Does the story seem to grasp the quality of the evidence?

Not Satisfactory

Most of the story is devoted to the Oncotype DX test.  The story only mentions that the test has been independently validated via a peer-reviewed process and it has been used on over 17,000 women.  But it doesn't quantify any of the evidence for the test or from the use of the test.  

Does the story commit disease-mongering?

Satisfactory

The story does not engage in disease mongering. The story provides accurate American Cancer Society statistics on breast cancer incidence and mortality.

Does the story use independent sources and identify conflicts of interest?

Satisfactory

The story is balanced. A breast cancer specialist, a public health researcher, breast cancer patients and the CEO of Genomic Health, makers of Oncotype Dx, provide perspective on genetic testing as an aid in decision making for breast cancer treatment. 

Does the story compare the new approach with existing alternatives?

Satisfactory

The story explains that the Oncotype DX test "is among the tools making their way into doctors' hands and patients' lives as new technology emerges from genetics research. The tools, which include screening tests and targeted drugs, help doctors tailor treatments for breast and other cancers."  It also mentions the BRCA blood test and another test under development, OncoVue. 

Does the story establish the availability of the treatment/test/product/procedure?

Satisfactory

The story explains that "The test's manufacturer says Oncotype DX has been performed on about 17,000 women.
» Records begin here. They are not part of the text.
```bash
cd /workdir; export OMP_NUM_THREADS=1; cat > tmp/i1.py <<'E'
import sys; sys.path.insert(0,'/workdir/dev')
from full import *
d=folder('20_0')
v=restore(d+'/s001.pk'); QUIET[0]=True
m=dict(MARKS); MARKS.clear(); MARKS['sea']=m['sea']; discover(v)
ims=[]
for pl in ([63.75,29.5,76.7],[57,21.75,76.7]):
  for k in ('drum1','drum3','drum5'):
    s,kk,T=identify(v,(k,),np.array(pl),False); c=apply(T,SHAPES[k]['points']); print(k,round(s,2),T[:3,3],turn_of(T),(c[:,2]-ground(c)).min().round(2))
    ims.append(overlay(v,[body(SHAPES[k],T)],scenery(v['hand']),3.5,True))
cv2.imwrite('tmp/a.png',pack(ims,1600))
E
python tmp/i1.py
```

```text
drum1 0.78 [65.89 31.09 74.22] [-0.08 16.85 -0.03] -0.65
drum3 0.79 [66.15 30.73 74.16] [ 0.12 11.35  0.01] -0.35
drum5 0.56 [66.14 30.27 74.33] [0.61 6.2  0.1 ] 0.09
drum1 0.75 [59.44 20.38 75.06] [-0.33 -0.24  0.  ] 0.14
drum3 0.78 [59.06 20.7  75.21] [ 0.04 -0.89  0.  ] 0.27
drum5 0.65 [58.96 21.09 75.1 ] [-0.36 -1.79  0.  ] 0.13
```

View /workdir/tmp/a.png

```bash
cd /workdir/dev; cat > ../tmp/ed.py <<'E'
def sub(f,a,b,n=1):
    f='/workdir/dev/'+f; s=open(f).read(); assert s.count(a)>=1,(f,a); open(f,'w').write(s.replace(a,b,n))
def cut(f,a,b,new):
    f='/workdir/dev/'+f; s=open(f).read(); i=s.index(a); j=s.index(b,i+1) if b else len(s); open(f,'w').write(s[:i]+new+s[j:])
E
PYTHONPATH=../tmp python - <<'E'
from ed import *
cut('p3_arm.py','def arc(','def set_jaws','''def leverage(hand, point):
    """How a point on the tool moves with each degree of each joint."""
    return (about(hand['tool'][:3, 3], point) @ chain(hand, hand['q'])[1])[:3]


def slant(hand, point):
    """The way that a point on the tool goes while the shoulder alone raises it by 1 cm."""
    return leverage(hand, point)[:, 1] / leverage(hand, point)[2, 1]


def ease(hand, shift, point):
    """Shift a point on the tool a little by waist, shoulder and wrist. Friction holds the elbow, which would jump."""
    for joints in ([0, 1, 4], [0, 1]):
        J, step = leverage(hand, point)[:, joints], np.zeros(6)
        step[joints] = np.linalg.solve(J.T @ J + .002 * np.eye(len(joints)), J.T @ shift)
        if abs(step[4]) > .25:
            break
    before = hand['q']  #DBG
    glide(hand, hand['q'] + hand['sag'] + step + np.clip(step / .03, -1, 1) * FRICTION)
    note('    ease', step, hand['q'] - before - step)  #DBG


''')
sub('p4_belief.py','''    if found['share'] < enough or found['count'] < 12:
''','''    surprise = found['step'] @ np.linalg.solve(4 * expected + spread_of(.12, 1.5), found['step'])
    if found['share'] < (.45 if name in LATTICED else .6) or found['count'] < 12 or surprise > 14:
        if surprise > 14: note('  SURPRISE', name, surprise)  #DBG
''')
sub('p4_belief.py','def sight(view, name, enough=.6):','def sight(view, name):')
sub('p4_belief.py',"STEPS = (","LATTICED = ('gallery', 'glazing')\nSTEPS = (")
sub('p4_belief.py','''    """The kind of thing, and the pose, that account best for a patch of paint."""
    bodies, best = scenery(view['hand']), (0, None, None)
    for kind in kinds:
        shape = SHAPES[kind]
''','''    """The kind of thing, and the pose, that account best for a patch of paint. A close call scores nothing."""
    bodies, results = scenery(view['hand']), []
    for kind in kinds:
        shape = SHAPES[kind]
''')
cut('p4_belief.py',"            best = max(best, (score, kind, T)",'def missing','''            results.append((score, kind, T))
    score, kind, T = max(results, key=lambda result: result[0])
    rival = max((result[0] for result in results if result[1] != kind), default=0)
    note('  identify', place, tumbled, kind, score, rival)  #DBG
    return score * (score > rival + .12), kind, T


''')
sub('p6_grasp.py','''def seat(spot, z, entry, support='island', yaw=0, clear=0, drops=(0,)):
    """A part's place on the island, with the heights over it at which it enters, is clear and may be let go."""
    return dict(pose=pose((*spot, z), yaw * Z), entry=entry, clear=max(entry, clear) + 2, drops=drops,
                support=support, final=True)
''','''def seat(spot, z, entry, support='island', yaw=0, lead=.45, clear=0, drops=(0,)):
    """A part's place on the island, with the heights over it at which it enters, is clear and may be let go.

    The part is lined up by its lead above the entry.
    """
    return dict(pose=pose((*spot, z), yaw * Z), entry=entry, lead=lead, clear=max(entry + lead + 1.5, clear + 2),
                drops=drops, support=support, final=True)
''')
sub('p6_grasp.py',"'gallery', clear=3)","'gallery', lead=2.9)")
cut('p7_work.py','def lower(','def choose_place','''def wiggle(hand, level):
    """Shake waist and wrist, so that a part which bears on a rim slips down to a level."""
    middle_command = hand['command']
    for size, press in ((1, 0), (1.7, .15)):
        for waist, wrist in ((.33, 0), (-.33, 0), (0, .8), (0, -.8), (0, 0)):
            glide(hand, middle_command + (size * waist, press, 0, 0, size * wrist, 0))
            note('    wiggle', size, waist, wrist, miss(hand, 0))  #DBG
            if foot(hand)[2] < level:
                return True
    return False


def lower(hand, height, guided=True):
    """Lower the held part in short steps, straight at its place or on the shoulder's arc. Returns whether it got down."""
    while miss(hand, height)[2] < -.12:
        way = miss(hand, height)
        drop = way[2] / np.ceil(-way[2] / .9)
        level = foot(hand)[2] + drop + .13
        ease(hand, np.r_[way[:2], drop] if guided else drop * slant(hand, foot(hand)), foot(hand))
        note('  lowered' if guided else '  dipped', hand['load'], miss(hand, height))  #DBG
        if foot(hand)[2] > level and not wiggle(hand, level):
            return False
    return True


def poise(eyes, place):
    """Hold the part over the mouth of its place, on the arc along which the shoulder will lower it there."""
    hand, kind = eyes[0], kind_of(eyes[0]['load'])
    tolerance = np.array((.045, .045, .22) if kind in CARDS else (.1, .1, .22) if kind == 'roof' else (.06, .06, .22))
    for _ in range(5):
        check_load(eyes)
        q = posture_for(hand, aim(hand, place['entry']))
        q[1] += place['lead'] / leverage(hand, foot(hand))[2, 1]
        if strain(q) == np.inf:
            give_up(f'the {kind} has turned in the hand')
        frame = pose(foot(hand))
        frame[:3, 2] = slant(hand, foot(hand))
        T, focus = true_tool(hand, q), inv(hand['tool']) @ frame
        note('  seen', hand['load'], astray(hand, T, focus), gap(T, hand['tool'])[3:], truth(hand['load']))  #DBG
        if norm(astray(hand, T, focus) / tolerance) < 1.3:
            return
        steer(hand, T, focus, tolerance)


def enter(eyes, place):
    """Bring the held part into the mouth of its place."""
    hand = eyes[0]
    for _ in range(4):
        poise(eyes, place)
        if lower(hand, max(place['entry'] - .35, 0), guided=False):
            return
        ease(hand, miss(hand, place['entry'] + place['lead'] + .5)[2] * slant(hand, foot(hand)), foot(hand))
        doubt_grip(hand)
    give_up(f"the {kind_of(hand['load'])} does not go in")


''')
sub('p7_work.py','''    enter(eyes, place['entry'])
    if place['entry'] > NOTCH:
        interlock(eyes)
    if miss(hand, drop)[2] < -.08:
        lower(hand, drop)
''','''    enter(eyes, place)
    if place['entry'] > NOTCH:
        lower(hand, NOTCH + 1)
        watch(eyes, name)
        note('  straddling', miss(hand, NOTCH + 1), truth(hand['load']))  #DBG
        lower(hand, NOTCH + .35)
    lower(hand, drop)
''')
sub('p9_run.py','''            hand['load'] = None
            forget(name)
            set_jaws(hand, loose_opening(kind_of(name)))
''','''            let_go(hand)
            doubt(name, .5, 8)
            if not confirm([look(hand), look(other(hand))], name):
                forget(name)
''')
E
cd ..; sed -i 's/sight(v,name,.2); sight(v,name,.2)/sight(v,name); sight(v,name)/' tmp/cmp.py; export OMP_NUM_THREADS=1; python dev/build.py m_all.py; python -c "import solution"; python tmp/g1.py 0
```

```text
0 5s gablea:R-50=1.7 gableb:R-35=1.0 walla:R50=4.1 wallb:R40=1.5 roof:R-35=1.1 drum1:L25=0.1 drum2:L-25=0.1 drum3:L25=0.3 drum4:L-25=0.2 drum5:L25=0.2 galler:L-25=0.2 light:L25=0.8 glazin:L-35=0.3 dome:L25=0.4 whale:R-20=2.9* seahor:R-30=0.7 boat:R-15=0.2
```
It is among the tools making their way into doctors' hands and patients' lives." The story mentions that the cost of Oncotype Dx may make it prohibitive for women whose health insurance does not cover the test. This test is validated for women with node-negative breast cancers that are estrogen receptor-positive, and when Oncotype DX is used within six months of diagnosis. The story does not mention that it is time-limited.

Does the story establish the true novelty of the approach?

Satisfactory

The story mentions a new genetic test that can help some women with early-stage breast cancer determine their risk of recurrence and thus help with decisions about chemotherapy. More tailored (often less or forgoing) chemotherapy is a newer idea for women who may not benefit as much from more aggressive treatment.

Does the story appear to rely solely or largely on a news release?

Satisfactory

There are several sources cited who provide prospective on genetic tests such as Oncotype Dx. Information does not appear to be taken directly from a press release.